Number of bits of precision in byte counters for conversations, other statistics.
Maximum table size for endpoint addresses, conversations, etc.
Recommendations of minimum hardware versus speed of network to be
captured.

Also, does ethereal support error packet reporting & capture?

Ethereal could support error packet reporting from applications that support error packet capture, if we added a mechanism to Wiretap to provide that information from, for example, various flavors of Sniffers.

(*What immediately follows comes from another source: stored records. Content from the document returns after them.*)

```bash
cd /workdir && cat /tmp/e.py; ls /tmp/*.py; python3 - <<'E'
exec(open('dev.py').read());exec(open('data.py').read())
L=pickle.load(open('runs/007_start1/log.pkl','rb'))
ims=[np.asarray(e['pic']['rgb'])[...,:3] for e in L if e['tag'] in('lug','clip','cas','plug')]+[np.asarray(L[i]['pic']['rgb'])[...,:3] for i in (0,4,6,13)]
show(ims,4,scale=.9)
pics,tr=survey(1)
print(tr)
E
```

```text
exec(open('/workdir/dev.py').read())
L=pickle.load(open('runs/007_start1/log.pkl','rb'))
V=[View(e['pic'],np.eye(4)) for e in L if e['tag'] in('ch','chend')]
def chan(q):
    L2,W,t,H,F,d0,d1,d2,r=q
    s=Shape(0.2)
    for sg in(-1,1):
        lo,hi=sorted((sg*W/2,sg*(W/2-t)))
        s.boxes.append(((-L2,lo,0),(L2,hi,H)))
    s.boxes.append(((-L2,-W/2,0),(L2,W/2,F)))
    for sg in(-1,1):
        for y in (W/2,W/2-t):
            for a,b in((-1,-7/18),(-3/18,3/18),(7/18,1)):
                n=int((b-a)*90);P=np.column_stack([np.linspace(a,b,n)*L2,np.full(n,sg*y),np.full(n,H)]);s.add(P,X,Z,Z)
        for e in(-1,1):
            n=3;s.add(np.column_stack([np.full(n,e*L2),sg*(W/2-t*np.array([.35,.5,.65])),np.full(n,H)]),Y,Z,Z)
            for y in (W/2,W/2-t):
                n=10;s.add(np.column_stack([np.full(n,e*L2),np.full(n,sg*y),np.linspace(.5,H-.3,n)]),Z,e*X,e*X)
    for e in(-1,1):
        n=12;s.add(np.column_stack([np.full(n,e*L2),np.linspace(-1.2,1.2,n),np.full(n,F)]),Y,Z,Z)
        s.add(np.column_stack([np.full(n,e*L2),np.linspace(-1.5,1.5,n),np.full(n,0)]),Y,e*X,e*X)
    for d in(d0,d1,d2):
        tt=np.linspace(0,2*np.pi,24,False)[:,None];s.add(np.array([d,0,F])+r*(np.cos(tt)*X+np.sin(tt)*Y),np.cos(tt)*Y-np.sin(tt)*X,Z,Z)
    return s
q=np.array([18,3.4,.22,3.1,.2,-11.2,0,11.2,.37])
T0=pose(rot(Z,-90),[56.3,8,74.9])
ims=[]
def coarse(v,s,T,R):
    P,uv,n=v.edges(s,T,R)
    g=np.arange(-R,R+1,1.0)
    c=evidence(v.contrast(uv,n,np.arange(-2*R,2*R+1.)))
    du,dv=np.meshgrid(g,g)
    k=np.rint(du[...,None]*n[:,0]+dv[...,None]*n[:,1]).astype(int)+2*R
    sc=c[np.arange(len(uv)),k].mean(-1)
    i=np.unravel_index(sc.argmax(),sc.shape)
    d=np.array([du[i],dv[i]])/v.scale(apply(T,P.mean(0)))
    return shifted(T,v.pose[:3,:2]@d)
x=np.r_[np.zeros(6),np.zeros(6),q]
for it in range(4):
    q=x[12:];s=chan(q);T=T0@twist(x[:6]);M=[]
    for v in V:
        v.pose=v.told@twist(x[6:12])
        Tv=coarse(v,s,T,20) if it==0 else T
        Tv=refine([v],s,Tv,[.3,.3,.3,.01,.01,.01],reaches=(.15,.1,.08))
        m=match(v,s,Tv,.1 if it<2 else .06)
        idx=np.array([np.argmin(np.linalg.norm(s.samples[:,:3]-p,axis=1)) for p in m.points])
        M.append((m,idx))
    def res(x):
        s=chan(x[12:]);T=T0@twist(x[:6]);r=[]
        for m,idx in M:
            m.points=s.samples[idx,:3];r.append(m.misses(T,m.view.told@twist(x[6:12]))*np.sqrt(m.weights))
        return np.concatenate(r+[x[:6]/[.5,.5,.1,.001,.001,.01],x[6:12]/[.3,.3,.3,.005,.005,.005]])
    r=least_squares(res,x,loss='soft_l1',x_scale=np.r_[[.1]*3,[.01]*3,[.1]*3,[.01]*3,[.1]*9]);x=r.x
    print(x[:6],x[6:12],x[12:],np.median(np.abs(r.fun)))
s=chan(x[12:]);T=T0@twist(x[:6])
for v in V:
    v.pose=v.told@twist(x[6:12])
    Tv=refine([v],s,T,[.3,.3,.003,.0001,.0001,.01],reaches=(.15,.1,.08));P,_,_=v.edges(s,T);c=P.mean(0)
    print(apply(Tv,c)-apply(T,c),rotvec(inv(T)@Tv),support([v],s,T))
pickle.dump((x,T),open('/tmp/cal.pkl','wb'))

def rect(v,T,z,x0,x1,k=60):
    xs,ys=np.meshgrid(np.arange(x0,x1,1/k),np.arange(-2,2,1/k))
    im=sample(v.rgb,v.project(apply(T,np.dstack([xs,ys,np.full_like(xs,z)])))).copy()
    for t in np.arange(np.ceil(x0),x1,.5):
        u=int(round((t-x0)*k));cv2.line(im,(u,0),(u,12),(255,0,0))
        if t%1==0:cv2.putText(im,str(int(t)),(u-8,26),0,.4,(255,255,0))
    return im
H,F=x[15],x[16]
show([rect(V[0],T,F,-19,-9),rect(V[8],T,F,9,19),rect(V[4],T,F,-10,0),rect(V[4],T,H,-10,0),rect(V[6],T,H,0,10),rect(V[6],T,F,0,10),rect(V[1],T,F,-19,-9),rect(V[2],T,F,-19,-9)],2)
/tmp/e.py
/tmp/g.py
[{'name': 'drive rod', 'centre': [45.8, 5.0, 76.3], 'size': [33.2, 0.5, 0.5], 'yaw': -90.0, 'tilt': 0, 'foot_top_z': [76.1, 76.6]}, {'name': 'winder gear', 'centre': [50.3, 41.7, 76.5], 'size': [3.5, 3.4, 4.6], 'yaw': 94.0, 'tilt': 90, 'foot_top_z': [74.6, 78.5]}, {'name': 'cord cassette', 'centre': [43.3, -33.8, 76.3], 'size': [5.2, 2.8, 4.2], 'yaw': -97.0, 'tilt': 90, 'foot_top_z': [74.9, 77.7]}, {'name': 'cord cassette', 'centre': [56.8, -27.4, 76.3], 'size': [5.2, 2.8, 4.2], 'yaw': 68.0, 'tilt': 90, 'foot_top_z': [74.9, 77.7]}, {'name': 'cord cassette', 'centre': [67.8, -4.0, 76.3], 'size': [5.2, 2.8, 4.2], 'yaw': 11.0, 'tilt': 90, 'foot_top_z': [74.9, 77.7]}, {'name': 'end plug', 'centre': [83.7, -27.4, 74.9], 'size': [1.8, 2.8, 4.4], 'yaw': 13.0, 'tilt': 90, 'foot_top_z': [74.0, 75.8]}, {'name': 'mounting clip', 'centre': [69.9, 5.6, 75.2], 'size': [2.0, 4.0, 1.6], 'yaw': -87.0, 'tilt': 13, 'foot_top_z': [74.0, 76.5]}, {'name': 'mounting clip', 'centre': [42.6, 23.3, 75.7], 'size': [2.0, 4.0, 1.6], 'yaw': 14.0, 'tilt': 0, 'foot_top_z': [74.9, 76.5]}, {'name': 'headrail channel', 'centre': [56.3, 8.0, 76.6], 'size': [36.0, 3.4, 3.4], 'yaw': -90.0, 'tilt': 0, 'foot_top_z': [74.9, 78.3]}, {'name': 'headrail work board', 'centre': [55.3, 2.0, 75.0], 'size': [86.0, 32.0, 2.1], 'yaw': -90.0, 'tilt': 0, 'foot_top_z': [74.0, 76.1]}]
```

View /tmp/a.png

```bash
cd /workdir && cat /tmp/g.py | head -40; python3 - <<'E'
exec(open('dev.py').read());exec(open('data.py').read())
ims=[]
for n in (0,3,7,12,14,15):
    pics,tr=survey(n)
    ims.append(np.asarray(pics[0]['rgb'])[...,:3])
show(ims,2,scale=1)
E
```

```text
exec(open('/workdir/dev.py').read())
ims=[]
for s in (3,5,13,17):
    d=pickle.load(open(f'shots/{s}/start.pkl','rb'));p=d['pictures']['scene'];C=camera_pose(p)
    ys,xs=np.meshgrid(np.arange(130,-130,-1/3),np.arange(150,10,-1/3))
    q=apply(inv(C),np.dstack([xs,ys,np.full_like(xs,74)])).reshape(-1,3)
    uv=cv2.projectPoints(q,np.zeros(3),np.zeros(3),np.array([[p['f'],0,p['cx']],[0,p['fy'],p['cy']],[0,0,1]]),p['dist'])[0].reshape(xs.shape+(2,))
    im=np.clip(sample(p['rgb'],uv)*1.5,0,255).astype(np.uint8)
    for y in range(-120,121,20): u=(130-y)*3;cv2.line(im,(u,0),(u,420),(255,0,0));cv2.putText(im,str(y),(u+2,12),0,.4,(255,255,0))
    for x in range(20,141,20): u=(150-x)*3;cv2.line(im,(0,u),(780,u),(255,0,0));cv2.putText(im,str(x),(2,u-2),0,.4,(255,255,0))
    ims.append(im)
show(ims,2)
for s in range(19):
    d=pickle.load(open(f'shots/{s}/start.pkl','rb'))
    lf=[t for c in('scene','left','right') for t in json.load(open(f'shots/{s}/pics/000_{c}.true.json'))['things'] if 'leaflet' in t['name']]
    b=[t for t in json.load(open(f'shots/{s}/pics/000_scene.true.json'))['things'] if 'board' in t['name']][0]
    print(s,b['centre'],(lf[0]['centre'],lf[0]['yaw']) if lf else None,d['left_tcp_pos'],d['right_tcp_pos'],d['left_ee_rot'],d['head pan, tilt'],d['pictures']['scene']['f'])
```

Ethereal could support error packet capture if the underlying drivers on the OS supplied them to libpcap/WinPcap and thus to Ethereal. Those drivers aren't under our control, so we can't make that happen. It would also at least help if the packet capture mechanism support getting information such as error flags (runt, CRC error, too long, etc.) from the driver, and supplying that information to code such as libpcap running on top of it. Getting that information to Ethereal would involve API changes to let libpcap provide that information to its callers, and a change to the libpcap file format (such as the pcap-NG format:

	http://www.winpcap.org/ntar/draft/PCAP-DumpFileFormat.html

) to store that information.

(Or, to put it another way, unlike the sorts of commercial packet analyzers to which Windows users might be familiar, Ethereal's not a "complete package", whose developers completely control the capture file format and the code path for capturing all the way down to the drivers; it's an application that runs atop existing packet capture mechanisms and uses an existing capture format, although some of us who are Ethereal developers are also in a position to at least *influence* the other components, although we're not in a position to *control* them.)